A imunidade tributária de igrejas e demais templos religiosos voltou a ser tema de discussões na sociedade com o veto do presidente Jair Bolsonaro a uma anistia que foi aprovada pelo Congresso Nacional a cobranças e multas impostas pela Receita Federal. Diante disso, surgiu o questionamento sobre qual a amplitude da imunidade garantida pela Constituição Federal.
O artigo 150 da Constituição Federal de 1988 garante a “templos de qualquer culto” a imunidade tributária.

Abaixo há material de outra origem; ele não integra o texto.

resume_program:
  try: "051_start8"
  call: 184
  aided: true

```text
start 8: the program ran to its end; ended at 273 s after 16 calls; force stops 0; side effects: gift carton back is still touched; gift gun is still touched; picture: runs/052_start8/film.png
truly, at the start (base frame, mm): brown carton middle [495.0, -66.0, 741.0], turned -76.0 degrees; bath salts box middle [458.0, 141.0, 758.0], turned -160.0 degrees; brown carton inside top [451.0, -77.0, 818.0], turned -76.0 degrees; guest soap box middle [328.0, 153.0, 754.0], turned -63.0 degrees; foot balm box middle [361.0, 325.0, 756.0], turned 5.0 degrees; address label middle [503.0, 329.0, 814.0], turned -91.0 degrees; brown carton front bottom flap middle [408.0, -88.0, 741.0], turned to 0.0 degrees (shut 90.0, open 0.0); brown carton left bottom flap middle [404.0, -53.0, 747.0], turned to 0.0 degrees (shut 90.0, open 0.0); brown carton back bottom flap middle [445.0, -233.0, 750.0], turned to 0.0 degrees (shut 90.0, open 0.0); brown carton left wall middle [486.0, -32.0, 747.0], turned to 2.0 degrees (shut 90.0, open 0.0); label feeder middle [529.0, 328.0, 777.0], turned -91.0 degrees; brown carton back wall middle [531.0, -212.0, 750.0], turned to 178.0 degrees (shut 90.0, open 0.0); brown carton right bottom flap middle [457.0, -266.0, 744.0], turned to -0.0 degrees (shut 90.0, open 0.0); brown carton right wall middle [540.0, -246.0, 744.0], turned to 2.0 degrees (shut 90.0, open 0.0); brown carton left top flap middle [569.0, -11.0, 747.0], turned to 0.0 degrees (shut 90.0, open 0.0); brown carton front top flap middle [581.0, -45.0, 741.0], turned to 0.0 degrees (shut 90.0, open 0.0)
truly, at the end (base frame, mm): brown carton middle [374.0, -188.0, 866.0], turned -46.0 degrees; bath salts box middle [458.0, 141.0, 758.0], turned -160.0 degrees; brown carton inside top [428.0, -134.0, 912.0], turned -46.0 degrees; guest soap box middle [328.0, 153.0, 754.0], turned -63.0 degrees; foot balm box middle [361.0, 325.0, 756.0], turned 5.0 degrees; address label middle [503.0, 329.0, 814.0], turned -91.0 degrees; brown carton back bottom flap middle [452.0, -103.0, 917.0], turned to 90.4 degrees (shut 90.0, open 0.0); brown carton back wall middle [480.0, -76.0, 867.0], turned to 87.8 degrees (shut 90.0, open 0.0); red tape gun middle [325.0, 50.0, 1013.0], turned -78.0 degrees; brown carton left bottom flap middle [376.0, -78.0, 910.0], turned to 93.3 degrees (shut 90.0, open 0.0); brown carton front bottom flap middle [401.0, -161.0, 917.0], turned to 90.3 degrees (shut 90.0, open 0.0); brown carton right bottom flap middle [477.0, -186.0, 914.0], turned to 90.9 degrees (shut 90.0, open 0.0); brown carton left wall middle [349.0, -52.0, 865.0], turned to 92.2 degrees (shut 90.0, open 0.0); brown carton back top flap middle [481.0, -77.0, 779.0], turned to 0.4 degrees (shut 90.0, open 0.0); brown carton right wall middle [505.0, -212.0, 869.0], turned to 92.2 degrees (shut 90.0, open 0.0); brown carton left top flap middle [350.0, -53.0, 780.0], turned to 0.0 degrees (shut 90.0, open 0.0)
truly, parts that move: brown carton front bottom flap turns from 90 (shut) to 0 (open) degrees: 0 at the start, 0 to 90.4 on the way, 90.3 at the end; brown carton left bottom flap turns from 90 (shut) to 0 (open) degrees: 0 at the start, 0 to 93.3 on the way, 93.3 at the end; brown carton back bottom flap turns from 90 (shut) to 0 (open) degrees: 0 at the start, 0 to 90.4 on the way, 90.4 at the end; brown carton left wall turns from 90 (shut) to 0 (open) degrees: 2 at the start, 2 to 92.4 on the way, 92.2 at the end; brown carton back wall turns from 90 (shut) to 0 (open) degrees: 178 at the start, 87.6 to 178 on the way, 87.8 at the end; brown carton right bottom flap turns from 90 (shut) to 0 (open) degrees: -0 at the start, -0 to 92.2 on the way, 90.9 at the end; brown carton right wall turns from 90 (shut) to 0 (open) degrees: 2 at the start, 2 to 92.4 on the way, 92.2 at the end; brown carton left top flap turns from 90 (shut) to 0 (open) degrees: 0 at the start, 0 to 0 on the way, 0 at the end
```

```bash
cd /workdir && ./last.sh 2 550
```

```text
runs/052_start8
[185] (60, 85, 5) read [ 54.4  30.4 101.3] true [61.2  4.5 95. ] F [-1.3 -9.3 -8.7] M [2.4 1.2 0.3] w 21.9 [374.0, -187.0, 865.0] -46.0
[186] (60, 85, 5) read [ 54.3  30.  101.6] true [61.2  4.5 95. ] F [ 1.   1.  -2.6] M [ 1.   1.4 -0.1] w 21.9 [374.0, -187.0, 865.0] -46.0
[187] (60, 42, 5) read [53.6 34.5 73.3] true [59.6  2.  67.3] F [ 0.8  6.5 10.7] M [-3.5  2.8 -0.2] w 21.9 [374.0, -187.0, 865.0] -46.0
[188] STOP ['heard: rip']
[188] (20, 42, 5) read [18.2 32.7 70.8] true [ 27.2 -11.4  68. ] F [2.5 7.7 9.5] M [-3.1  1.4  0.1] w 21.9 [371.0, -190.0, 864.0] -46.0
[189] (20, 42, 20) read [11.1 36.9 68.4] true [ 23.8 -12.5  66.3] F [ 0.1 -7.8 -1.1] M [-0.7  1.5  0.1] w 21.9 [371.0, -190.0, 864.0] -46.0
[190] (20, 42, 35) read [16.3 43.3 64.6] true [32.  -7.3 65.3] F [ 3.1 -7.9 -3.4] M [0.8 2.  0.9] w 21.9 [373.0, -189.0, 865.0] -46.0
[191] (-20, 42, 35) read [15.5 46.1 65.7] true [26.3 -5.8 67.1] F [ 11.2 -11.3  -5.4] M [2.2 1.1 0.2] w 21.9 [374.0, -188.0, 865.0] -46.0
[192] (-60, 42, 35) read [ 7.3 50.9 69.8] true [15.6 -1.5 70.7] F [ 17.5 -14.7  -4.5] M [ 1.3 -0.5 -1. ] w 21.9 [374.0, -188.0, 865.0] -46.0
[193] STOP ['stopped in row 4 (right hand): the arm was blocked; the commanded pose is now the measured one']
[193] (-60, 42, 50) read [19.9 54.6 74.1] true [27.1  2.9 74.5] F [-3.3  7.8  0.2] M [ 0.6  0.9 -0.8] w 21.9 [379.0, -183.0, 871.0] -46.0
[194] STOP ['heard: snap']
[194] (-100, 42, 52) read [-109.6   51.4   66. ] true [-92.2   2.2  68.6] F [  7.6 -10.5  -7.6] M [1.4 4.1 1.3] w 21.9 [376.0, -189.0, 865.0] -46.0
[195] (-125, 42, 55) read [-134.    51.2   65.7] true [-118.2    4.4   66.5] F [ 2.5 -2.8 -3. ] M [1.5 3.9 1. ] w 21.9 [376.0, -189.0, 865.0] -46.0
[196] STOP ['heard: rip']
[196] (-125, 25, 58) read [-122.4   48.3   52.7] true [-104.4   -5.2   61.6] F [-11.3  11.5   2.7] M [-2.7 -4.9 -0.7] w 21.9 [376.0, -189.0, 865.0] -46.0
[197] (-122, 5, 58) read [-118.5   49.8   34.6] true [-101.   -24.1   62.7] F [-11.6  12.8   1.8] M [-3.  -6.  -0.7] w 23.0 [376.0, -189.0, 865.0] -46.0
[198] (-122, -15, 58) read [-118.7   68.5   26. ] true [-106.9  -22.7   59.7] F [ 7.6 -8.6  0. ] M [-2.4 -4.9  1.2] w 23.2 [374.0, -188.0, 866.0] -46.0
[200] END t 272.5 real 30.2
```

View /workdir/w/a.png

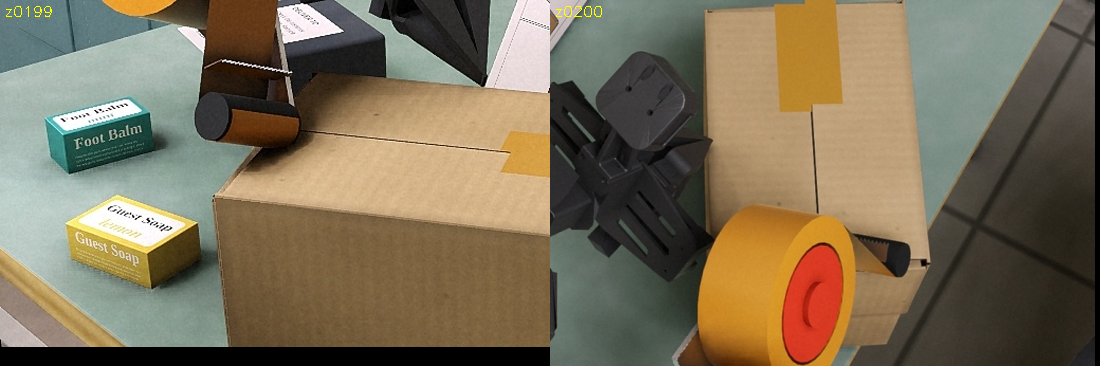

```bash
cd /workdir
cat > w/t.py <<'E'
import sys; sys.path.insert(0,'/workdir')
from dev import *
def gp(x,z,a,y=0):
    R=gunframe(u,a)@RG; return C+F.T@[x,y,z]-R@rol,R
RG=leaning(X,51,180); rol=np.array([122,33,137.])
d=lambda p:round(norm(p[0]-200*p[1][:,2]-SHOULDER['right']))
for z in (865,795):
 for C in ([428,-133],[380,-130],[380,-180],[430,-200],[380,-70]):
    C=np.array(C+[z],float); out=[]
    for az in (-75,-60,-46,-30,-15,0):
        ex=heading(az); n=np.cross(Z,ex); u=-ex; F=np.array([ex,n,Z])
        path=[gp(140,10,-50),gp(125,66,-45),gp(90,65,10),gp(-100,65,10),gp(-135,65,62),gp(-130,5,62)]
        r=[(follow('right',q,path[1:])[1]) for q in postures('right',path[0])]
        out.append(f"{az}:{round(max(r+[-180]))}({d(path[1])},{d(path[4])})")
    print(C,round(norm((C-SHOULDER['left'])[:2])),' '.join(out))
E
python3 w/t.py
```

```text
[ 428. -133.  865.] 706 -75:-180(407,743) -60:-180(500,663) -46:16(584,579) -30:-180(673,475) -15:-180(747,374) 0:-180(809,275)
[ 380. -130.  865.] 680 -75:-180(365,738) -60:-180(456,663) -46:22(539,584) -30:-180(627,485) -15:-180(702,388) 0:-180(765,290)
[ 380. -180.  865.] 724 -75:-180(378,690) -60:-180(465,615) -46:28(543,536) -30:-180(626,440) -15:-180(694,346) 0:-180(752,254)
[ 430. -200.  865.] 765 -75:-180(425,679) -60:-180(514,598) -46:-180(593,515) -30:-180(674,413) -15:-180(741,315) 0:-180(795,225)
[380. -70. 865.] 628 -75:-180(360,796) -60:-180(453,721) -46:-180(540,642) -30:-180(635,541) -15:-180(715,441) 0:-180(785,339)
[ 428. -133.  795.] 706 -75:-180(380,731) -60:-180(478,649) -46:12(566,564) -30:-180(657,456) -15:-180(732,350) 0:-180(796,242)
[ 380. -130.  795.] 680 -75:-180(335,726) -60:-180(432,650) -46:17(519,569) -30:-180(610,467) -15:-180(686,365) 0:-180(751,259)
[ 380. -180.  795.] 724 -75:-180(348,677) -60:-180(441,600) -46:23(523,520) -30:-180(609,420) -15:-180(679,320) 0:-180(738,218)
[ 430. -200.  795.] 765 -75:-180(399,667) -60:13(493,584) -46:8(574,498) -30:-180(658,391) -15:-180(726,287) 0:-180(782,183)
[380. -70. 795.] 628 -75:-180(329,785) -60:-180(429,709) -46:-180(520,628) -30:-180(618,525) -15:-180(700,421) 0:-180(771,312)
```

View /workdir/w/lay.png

Porém, como o texto não especifica até onde vai a vedação ao Estado de tributação às religiões, ocorrem muitas divergências sobre o que está imune e o que não está protegido de cobranças.
Advogados tributaristas divergem na interpretação sobre o tema, o que torna os questionamentos dos órgãos de controle, como a Receita Federal, pertinentes. A conclusão é que uma legislação específica sobre o tema, delimitando de maneira clara a imunidade garantida na Constituição, se faz necessária.
Um dos pontos questionados refere-se às empresas que pertencem a denominações evangélicas, por exemplo. Emissoras de rádio, TV e até gravadoras são controladas por igrejas. O advogado e mestre em Direito Econômico Leandro Schuch entende que a Constituição “não é clara em relação à imunidade tributária” das entidades religiosas.
“Está escrito é que é vedado instituir impostos sobre templos de qualquer culto. A redação é muito genérica e aberta. Sabemos que esses templos têm atividades que são muito mais do que a atividade-fim [o culto em si e ações relacionadas]”, avaliou, em entrevista concedida ao portal Uol.
Schuch aprovou a postura do presidente Jair Bolsonaro em vetar a anistia aprovada pelo Congresso Nacional sobre as cobranças feitas pela Receita Federal, que estariam em torno de R$ 1 bilhão. Segundo ele, os parlamentares deveriam, após analisarem se derrubam ou mantém o veto, debater uma Proposta de Emenda à Constituição (PEC) que criasse regras específicas para tornar a legislação mais clara.
“No fim dos anos 1980, não se imaginava que as igrejas, por exemplo, se tornariam verdadeiros conglomerados econômicos”, exemplificou Leandro Schuch.
Eduardo Maneira, presidente do Comissão de Direito Tributário do Conselho Federal da OAB, pontuou que há casos de entidades religiosas que são multadas pela Receita por não cumprirem algumas exigências: “Normalmente, igrejas não pagam impostos com base no artigo que veda a cobrança a templos de qualquer culto e [em outro trecho que também veda a cobrança] às instituições de educação e assistência social sem fins lucrativos. Isso é o que respalda a imunidade”, disse Maneira.
“Para ser enquadrado como tal, há exigências legais, certificados que precisam ser apresentados. Muitas vezes, a Receita autua porque as entidades não cumprem exigências. Mas também pode ter casos de fraude mesmo”, ponderou.
Divergindo da opinião dos colegas, o advogado especialista em Direito Tributário João Paulo Echeverria acredita que a legislação atual é suficiente, e que o que tem ocorrido no país é uma confusão jurídica em relação às regras que dizem respeito aos rendimentos obtidos pelas instituições religiosas.
Em tese, os recursos obtidos devem ser utilizados na manutenção das atividades e da prática de culto, o que impede que sejam classificados como “lucro”, e dessa forma, não podem ser alvo de cobranças da Contribuição Social sobre Lucro Líquido (CSLL): “Eu não acredito que exista uma lacuna [constitucional] porque a imunidade [de impostos] segue a renda. Se o recurso é destinado à atividade religiosa, não há incidência de imposto”, simplificou.
Echeverria acrescentou ainda que esse mesmo entendimento tem sido referendado por decisões dos tribunais superiores há pelo menos uma década.